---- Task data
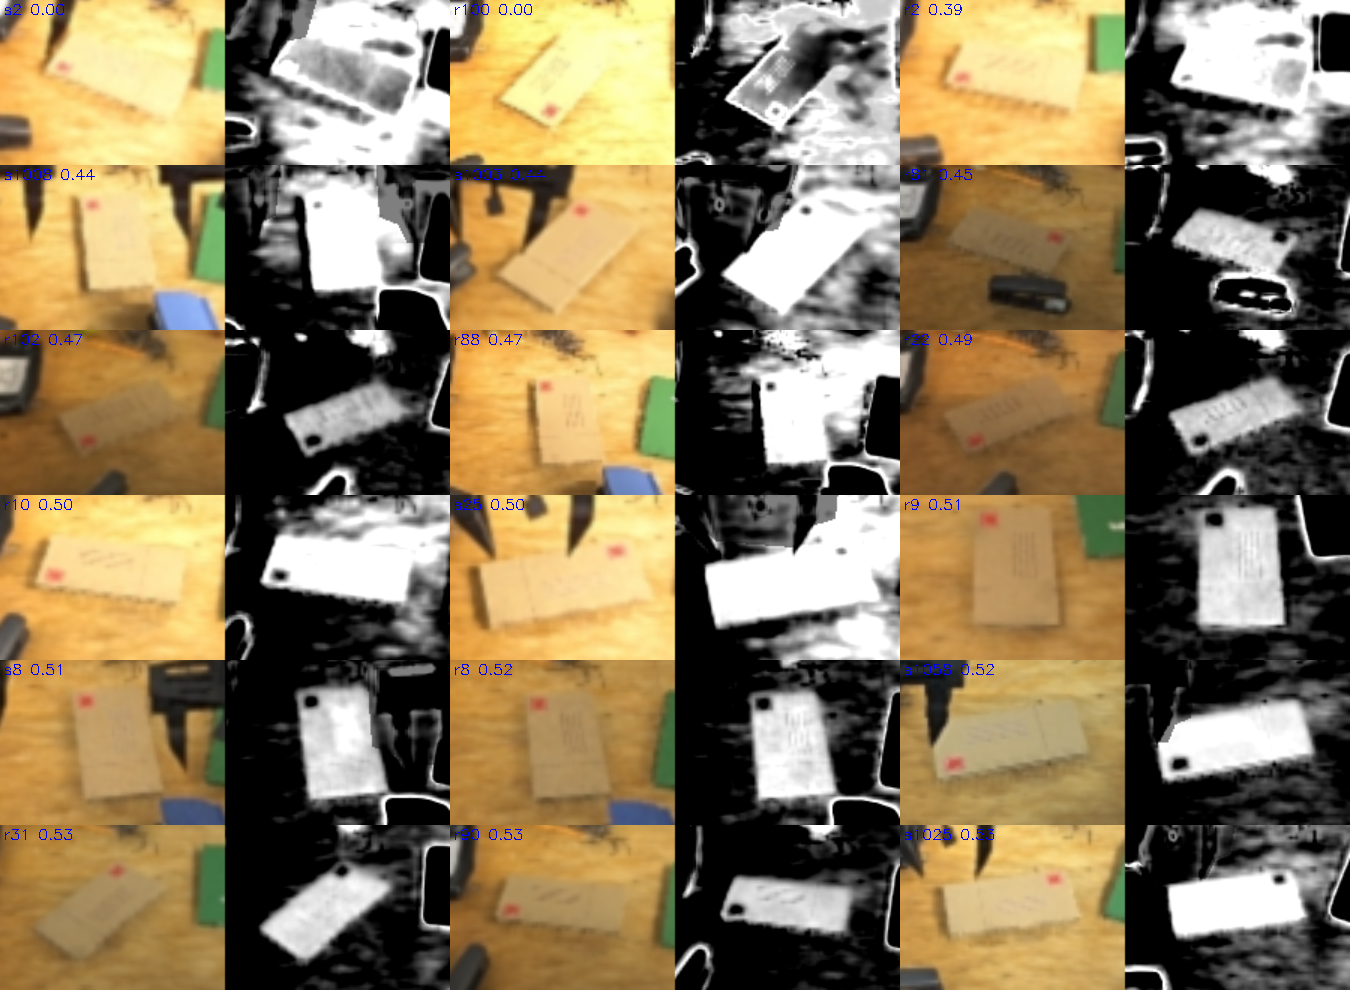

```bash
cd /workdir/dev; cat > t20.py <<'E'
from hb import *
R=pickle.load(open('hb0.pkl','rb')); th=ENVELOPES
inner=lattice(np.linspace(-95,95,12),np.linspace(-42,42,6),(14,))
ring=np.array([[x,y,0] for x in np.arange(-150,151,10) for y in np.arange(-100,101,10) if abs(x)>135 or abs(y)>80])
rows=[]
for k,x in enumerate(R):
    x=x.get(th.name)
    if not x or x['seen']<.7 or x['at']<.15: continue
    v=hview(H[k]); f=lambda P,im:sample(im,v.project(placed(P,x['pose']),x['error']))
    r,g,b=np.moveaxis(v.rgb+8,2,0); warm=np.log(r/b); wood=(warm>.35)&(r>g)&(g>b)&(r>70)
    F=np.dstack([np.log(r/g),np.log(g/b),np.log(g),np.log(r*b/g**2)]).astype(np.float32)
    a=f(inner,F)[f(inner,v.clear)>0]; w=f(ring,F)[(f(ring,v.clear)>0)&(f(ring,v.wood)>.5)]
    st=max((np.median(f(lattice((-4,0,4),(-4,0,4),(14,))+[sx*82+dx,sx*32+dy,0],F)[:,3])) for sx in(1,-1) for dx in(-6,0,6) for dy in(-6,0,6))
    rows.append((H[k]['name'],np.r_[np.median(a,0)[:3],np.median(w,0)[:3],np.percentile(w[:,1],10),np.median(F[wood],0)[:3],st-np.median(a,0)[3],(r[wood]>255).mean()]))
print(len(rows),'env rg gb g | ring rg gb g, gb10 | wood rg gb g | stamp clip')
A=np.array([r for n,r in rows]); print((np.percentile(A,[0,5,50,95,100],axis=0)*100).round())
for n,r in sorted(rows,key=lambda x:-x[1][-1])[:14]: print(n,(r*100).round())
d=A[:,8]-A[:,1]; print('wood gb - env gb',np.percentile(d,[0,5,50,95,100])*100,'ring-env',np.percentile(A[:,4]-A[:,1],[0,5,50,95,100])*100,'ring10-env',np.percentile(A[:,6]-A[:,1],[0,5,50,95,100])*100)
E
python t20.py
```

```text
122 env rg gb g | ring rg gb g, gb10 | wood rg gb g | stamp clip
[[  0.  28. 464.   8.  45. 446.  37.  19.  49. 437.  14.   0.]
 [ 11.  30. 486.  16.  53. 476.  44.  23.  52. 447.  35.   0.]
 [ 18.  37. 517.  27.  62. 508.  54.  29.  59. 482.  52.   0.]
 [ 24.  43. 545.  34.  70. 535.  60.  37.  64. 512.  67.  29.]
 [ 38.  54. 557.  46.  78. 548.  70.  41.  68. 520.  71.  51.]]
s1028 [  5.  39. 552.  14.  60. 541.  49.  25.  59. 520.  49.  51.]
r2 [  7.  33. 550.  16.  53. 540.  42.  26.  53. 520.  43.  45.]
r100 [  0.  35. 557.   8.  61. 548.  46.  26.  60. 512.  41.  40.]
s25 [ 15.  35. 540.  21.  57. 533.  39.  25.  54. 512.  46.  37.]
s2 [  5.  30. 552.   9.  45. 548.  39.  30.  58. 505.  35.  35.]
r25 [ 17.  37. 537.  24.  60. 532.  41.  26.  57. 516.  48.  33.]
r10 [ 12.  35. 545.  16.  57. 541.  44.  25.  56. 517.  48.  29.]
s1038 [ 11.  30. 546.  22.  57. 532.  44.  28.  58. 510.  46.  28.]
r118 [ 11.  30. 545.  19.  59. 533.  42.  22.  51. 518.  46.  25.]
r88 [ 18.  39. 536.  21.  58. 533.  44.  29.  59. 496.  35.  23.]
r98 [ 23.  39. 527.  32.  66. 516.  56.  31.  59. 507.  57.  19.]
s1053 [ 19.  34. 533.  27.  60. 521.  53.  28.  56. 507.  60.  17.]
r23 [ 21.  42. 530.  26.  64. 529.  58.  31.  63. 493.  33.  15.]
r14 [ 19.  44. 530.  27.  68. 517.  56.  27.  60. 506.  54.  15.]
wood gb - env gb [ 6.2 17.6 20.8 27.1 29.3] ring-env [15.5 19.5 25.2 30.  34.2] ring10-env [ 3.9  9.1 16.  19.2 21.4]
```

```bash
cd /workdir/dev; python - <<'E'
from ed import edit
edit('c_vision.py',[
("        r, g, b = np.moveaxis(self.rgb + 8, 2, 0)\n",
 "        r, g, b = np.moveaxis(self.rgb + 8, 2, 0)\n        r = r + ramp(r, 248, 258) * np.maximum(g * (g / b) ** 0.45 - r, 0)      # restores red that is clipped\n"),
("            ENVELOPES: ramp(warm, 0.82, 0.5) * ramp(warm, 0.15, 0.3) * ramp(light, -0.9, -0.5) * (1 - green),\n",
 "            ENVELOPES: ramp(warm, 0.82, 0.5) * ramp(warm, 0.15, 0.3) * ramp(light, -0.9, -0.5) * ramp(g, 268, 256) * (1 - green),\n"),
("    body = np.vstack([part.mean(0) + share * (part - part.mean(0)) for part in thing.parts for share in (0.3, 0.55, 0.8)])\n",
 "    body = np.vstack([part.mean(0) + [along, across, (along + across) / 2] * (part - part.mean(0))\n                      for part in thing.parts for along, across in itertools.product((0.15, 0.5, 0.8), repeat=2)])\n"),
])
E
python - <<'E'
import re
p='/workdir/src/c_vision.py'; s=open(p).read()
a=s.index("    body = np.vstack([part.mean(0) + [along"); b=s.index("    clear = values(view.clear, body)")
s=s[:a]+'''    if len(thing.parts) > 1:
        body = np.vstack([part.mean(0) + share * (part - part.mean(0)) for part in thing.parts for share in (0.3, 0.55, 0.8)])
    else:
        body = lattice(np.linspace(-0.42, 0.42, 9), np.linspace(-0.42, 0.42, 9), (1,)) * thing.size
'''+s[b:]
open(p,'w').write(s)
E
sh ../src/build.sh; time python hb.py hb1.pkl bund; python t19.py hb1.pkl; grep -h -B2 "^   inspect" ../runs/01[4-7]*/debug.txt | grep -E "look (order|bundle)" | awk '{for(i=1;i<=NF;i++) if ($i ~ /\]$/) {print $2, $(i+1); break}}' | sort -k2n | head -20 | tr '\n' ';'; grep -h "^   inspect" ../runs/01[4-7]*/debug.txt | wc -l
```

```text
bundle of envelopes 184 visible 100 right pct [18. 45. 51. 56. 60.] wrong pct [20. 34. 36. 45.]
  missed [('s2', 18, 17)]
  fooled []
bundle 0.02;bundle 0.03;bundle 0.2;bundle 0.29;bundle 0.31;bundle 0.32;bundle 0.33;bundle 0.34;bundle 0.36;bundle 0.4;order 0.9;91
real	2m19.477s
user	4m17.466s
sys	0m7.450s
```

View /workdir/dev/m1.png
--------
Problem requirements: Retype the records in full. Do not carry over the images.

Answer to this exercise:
```bash
cd /workdir/dev; cat > t20.py <<'E'
from hb import *
R=pickle.load(open('hb0.pkl','rb')); th=ENVELOPES
inner=lattice(np.linspace(-95,95,12),np.linspace(-42,42,6),(14,))
ring=np.array([[x,y,0] for x in np.arange(-150,151,10) for y in np.arange(-100,101,10) if abs(x)>135 or abs(y)>80])
rows=[]
for k,x in enumerate(R):
    x=x.get(th.name)
    if not x or x['seen']<.7 or x['at']<.15: continue
    v=hview(H[k]); f=lambda P,im:sample(im,v.project(placed(P,x['pose']),x['error']))
    r,g,b=np.moveaxis(v.rgb+8,2,0); warm=np.log(r/b); wood=(warm>.35)&(r>g)&(g>b)&(r>70)
    F=np.dstack([np.log(r/g),np.log(g/b),np.log(g),np.log(r*b/g**2)]).astype(np.float32)
    a=f(inner,F)[f(inner,v.clear)>0]; w=f(ring,F)[(f(ring,v.clear)>0)&(f(ring,v.wood)>.5)]
    st=max((np.median(f(lattice((-4,0,4),(-4,0,4),(14,))+[sx*82+dx,sx*32+dy,0],F)[:,3])) for sx in(1,-1) for dx in(-6,0,6) for dy in(-6,0,6))
    rows.append((H[k]['name'],np.r_[np.median(a,0)[:3],np.median(w,0)[:3],np.percentile(w[:,1],10),np.median(F[wood],0)[:3],st-np.median(a,0)[3],(r[wood]>255).mean()]))
print(len(rows),'env rg gb g | ring rg gb g, gb10 | wood rg gb g | stamp clip')
A=np.array([r for n,r in rows]); print((np.percentile(A,[0,5,50,95,100],axis=0)*100).round())
for n,r in sorted(rows,key=lambda x:-x[1][-1])[:14]: print(n,(r*100).round())
d=A[:,8]-A[:,1]; print('wood gb - env gb',np.percentile(d,[0,5,50,95,100])*100,'ring-env',np.percentile(A[:,4]-A[:,1],[0,5,50,95,100])*100,'ring10-env',np.percentile(A[:,6]-A[:,1],[0,5,50,95,100])*100)
E
python t20.py
```

```text
122 env rg gb g | ring rg gb g, gb10 | wood rg gb g | stamp clip
[[  0.  28. 464.   8.  45. 446.  37.  19.  49. 437.  14.   0.]
 [ 11.  30. 486.  16.  53. 476.  44.  23.  52. 447.  35.   0.]
 [ 18.  37. 517.  27.  62. 508.  54.  29.  59. 482.  52.   0.]
 [ 24.  43. 545.  34.  70. 535.  60.  37.  64. 512.  67.  29.]
 [ 38.  54. 557.  46.  78. 548.  70.  41.  68. 520.  71.  51.]]
s1028 [  5.  39. 552.  14.  60. 541.  49.  25.  59. 520.  49.  51.]
r2 [  7.  33. 550.  16.  53. 540.  42.  26.  53. 520.  43.  45.]
r100 [  0.  35. 557.   8.  61. 548.  46.  26.  60. 512.  41.  40.]
s25 [ 15.  35. 540.  21.  57. 533.  39.  25.  54. 512.  46.  37.]
s2 [  5.  30. 552.   9.  45. 548.  39.  30.  58. 505.  35.  35.]
r25 [ 17.  37. 537.  24.  60. 532.  41.  26.  57. 516.  48.  33.]
r10 [ 12.  35. 545.  16.  57. 541.  44.  25.  56. 517.  48.  29.]
s1038 [ 11.  30. 546.  22.  57. 532.  44.  28.  58. 510.  46.  28.]
r118 [ 11.  30. 545.  19.  59. 533.  42.  22.  51. 518.  46.  25.]
r88 [ 18.  39. 536.  21.  58. 533.  44.  29.  59. 496.  35.  23.]
r98 [ 23.  39. 527.  32.  66. 516.  56.  31.  59. 507.  57.  19.]
s1053 [ 19.  34. 533.  27.  60. 521.  53.  28.  56. 507.  60.  17.]
r23 [ 21.  42. 530.  26.  64. 529.  58.  31.  63. 493.  33.  15.]
r14 [ 19.  44. 530.  27.  68. 517.  56.  27.  60. 506.  54.  15.]
wood gb - env gb [ 6.2 17.6 20.8 27.1 29.3] ring-env [15.5 19.5 25.2 30.  34.2] ring10-env [ 3.9  9.1 16.  19.2 21.4]
```

```bash
cd /workdir/dev; python - <<'E'
from ed import edit
edit('c_vision.py',[
("        r, g, b = np.moveaxis(self.rgb + 8, 2, 0)\n",
 "        r, g, b = np.moveaxis(self.rgb + 8, 2, 0)\n        r = r + ramp(r, 248, 258) * np.maximum(g * (g / b) ** 0.45 - r, 0)      # restores red that is clipped\n"),
("            ENVELOPES: ramp(warm, 0.82, 0.5) * ramp(warm, 0.15, 0.3) * ramp(light, -0.9, -0.5) * (1 - green),\n",
 "            ENVELOPES: ramp(warm, 0.82, 0.5) * ramp(warm, 0.15, 0.3) * ramp(light, -0.9, -0.5) * ramp(g, 268, 256) * (1 - green),\n"),
("    body = np.vstack([part.mean(0) + share * (part - part.mean(0)) for part in thing.parts for share in (0.3, 0.55, 0.8)])\n",
 "    body = np.vstack([part.mean(0) + [along, across, (along + across) / 2] * (part - part.mean(0))\n                      for part in thing.parts for along, across in itertools.product((0.15, 0.5, 0.8), repeat=2)])\n"),
])
E
python - <<'E'
import re
p='/workdir/src/c_vision.py'; s=open(p).read()
a=s.index("    body = np.vstack([part.mean(0) + [along"); b=s.index("    clear = values(view.clear, body)")
s=s[:a]+'''    if len(thing.parts) > 1:
        body = np.vstack([part.mean(0) + share * (part - part.mean(0)) for part in thing.parts for share in (0.3, 0.55, 0.8)])
    else:
        body = lattice(np.linspace(-0.42, 0.42, 9), np.linspace(-0.42, 0.42, 9), (1,)) * thing.size
'''+s[b:]
open(p,'w').write(s)
E
sh ../src/build.sh; time python hb.py hb1.pkl bund; python t19.py hb1.pkl; grep -h -B2 "^   inspect" ../runs/01[4-7]*/debug.txt | grep -E "look (order|bundle)" | awk '{for(i=1;i<=NF;i++) if ($i ~ /\]$/) {print $2, $(i+1); break}}' | sort -k2n | head -20 | tr '\n' ';'; grep -h "^   inspect" ../runs/01[4-7]*/debug.txt | wc -l
```

```text
bundle of envelopes 184 visible 100 right pct [18. 45. 51. 56. 60.] wrong pct [20. 34. 36. 45.]
  missed [('s2', 18, 17)]
  fooled []
bundle 0.02;bundle 0.03;bundle 0.2;bundle 0.29;bundle 0.31;bundle 0.32;bundle 0.33;bundle 0.34;bundle 0.36;bundle 0.4;order 0.9;91
real	2m19.477s
user	4m17.466s
sys	0m7.450s
```

View /workdir/dev/m1.png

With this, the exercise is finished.